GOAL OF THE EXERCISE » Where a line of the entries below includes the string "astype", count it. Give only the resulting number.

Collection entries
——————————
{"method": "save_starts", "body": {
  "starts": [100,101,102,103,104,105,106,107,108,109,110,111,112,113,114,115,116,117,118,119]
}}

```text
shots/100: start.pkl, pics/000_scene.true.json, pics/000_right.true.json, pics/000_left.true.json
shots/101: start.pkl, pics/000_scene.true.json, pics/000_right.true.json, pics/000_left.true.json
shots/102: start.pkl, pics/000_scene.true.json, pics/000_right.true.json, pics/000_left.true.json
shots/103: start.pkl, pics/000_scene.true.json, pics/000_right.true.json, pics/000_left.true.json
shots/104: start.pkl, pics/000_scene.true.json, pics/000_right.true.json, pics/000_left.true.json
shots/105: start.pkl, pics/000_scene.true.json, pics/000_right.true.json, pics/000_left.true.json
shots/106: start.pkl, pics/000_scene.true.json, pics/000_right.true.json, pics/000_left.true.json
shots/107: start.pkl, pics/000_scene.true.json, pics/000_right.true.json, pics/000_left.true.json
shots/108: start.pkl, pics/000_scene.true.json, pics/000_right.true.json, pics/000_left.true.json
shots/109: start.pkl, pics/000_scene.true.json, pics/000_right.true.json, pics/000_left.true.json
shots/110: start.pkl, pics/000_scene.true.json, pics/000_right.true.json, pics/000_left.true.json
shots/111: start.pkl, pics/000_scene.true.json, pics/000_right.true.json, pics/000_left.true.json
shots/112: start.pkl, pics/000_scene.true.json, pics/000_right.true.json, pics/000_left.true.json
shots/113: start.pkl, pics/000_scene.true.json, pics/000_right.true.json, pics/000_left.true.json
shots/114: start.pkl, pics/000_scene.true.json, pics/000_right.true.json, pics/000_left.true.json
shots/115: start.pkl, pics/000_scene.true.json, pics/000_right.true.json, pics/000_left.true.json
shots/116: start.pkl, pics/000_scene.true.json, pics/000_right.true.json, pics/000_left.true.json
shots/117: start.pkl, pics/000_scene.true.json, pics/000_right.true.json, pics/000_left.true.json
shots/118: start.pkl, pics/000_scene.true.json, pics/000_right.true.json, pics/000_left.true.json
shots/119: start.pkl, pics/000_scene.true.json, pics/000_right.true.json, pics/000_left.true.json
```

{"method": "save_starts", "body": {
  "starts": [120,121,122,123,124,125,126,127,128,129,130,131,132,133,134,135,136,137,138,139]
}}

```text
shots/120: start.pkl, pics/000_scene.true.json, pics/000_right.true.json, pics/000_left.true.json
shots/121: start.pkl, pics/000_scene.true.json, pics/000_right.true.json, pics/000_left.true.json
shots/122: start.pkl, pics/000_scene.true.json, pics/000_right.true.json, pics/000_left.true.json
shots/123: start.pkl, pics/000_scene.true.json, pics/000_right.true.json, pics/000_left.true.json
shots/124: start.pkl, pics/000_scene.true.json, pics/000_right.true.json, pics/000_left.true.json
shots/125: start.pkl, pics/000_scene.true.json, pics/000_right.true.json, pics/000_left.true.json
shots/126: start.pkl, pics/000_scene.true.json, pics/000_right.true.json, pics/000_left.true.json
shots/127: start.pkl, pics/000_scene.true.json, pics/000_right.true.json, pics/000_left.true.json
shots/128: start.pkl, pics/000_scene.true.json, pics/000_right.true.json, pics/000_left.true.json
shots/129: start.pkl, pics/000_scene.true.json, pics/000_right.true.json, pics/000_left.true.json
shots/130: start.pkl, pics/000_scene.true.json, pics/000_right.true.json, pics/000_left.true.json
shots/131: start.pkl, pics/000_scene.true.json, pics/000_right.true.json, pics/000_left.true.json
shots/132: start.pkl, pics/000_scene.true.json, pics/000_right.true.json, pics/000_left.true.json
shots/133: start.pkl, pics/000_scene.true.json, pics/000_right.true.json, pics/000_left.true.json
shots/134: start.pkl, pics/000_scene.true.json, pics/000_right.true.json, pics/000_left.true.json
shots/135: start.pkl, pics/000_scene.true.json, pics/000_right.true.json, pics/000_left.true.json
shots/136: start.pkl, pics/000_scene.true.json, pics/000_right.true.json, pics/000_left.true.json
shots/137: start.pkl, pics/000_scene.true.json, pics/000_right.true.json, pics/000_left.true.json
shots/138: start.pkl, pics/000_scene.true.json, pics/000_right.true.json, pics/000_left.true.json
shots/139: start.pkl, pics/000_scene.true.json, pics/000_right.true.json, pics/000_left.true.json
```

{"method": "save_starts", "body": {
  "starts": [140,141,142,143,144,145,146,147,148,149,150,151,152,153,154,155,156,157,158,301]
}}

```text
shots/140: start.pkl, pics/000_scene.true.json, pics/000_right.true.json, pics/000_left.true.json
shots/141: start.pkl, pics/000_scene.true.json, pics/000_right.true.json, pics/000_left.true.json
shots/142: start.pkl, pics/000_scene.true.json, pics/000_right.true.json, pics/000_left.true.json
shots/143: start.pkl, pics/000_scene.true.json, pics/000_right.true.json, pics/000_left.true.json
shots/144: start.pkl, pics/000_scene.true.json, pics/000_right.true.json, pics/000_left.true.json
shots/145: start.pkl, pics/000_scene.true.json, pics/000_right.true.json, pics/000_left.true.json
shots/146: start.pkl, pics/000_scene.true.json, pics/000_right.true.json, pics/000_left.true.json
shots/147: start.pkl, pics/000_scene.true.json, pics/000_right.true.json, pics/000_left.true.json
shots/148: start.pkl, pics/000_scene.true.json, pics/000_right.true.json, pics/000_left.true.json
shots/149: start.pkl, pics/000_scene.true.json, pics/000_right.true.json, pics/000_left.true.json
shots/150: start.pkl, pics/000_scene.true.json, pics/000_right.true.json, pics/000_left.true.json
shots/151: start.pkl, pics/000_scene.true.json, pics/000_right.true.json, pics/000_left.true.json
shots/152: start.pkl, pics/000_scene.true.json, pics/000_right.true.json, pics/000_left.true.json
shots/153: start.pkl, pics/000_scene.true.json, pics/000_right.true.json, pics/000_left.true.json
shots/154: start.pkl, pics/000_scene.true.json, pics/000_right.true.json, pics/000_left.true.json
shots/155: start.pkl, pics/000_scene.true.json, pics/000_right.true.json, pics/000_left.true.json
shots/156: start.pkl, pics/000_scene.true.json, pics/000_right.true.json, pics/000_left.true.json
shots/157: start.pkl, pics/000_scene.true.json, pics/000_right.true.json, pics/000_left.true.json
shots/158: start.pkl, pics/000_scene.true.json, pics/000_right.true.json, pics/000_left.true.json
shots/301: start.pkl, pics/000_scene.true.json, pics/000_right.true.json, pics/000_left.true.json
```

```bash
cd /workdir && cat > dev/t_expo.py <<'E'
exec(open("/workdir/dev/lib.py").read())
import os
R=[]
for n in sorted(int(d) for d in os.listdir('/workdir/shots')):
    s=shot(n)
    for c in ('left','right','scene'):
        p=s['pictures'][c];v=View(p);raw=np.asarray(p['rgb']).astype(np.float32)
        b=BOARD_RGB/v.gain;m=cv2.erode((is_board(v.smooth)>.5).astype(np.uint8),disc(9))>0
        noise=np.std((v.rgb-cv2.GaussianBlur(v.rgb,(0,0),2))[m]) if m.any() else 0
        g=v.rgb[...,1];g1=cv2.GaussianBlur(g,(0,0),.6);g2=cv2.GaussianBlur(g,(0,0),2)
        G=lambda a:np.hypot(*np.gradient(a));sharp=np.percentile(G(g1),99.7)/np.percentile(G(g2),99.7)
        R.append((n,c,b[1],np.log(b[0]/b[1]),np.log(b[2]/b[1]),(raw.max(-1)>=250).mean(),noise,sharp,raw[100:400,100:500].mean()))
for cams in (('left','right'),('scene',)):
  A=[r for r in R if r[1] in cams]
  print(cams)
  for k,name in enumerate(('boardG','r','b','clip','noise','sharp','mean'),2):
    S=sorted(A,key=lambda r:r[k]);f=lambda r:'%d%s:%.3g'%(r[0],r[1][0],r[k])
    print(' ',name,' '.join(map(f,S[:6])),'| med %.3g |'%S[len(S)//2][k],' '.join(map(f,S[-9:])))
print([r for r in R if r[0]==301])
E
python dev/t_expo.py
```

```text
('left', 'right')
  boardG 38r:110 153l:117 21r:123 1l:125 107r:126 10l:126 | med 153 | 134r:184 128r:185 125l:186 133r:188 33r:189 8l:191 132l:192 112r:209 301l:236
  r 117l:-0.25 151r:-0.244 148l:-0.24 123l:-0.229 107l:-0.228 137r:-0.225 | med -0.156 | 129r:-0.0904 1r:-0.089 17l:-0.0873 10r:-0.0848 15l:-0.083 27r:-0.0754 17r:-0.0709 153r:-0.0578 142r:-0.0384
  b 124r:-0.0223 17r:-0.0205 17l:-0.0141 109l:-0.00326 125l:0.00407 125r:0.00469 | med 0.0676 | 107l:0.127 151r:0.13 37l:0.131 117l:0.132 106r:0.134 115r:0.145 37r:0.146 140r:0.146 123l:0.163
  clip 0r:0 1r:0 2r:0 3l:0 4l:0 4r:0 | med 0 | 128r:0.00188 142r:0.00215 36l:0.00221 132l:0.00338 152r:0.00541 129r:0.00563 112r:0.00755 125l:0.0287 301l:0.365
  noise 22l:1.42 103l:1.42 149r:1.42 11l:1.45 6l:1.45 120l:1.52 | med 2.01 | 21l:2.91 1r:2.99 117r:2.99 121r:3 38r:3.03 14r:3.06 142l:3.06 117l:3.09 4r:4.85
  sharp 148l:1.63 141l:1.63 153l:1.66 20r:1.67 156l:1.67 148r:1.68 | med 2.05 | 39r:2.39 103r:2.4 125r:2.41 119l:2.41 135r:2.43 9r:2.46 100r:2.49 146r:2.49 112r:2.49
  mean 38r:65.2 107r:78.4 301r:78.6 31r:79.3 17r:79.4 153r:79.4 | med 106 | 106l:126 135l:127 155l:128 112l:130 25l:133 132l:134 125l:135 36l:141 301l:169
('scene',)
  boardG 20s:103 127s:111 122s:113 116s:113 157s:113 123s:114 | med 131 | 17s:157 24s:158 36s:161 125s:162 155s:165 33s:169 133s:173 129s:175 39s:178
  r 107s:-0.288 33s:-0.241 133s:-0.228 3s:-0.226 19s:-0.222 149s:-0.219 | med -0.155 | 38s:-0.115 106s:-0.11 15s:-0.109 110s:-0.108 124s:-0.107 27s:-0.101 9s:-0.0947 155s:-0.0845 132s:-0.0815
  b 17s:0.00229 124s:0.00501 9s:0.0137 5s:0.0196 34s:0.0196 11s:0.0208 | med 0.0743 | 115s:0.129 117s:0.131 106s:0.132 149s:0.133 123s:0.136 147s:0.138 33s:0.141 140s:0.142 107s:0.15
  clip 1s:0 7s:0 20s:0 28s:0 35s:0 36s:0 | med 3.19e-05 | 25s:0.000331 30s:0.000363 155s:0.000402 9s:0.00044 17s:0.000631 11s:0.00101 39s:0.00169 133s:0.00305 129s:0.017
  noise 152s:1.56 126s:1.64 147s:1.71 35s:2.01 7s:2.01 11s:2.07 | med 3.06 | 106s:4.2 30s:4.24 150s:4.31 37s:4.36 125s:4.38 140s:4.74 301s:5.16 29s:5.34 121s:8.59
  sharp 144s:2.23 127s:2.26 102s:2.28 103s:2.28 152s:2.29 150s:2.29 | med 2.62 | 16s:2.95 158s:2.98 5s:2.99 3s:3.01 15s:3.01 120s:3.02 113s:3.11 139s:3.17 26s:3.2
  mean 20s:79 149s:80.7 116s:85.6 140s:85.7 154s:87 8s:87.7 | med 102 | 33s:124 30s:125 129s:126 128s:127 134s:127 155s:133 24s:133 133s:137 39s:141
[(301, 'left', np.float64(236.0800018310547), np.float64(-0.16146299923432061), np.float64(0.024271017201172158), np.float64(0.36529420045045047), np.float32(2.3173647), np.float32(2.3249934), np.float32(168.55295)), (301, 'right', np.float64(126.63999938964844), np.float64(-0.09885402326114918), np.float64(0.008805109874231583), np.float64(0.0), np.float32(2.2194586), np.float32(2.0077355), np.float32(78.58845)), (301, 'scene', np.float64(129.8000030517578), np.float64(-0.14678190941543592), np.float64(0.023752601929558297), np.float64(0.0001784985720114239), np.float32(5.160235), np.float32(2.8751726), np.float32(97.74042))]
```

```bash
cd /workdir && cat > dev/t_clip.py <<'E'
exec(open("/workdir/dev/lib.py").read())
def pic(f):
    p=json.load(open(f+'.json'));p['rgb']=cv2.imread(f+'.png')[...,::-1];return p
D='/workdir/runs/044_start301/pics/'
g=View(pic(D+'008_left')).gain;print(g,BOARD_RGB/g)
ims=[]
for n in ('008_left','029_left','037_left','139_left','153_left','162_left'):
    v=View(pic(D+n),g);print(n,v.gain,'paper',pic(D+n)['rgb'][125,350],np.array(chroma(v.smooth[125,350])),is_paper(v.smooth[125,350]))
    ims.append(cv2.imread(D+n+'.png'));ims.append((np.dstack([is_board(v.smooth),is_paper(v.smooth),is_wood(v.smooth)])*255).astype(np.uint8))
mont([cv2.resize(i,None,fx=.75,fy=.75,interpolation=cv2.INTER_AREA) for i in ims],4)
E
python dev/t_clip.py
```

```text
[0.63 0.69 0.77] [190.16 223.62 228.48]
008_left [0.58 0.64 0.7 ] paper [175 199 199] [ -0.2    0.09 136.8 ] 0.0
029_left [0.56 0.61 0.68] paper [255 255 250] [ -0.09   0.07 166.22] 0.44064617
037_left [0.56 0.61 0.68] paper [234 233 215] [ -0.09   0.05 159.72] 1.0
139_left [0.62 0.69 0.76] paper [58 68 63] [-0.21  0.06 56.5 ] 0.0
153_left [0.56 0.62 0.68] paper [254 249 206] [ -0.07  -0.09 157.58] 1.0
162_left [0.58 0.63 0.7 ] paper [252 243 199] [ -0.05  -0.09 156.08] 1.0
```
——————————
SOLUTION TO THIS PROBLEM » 3